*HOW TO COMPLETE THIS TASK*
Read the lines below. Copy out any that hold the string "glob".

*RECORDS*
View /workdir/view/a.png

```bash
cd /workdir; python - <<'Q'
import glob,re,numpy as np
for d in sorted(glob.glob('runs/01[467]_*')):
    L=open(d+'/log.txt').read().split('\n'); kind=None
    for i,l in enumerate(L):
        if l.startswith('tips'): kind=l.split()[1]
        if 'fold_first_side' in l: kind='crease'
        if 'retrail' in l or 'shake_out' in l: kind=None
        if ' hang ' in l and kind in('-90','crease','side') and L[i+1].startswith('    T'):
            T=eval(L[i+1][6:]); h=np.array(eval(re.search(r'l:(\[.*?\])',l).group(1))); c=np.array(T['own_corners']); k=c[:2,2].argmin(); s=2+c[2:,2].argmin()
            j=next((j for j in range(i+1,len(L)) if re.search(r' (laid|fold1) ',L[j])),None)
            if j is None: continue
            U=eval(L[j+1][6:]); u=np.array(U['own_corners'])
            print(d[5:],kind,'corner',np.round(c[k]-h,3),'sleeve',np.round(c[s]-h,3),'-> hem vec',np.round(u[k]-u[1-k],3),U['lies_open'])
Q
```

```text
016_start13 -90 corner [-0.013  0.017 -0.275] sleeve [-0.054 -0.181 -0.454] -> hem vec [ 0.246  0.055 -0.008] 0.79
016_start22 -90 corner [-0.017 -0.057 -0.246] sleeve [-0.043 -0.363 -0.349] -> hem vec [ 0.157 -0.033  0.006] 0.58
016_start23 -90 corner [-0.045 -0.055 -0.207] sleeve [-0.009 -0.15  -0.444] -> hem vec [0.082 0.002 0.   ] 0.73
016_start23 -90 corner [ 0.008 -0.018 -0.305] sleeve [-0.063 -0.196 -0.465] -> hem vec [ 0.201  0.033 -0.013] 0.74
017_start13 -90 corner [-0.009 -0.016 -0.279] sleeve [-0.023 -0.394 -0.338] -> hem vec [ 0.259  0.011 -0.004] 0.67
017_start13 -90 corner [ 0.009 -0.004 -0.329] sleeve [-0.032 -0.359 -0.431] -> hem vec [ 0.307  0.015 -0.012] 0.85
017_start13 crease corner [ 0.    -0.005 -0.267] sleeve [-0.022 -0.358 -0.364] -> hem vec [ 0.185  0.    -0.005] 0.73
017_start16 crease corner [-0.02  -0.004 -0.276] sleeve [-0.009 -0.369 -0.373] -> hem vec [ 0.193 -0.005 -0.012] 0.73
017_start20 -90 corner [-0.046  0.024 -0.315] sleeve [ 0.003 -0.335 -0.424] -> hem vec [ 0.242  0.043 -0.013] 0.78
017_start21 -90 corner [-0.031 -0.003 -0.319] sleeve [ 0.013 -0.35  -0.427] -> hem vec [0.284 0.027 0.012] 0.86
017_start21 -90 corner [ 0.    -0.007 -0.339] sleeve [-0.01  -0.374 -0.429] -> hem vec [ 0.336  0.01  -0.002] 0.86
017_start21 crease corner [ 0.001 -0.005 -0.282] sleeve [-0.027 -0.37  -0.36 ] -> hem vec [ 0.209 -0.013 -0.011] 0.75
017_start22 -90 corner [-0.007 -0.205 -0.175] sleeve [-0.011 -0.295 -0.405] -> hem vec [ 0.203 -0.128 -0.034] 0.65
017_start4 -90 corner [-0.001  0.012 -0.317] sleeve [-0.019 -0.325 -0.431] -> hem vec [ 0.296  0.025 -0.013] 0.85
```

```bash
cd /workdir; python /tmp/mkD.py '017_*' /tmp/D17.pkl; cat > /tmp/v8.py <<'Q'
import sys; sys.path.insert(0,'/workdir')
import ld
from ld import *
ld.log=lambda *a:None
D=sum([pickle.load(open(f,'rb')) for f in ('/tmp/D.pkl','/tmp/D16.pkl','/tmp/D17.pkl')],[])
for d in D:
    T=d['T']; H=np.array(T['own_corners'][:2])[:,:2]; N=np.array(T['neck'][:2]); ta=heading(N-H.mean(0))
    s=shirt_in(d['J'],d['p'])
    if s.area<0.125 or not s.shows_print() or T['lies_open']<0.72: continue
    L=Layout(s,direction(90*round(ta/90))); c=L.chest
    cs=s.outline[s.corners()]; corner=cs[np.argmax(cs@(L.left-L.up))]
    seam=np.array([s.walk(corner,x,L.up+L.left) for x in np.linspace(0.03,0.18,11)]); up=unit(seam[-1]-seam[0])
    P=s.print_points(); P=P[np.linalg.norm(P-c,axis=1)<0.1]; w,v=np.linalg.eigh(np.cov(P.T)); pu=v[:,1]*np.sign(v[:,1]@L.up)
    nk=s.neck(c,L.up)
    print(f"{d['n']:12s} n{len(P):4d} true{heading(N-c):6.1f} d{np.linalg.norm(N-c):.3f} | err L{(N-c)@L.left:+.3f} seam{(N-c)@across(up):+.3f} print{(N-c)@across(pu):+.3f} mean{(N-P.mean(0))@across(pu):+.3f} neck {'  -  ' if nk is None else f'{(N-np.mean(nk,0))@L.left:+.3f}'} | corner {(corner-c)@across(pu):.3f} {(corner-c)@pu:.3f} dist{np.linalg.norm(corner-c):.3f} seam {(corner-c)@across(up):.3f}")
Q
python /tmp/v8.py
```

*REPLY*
import glob,re,numpy as np
for d in sorted(glob.glob('runs/01[467]_*')):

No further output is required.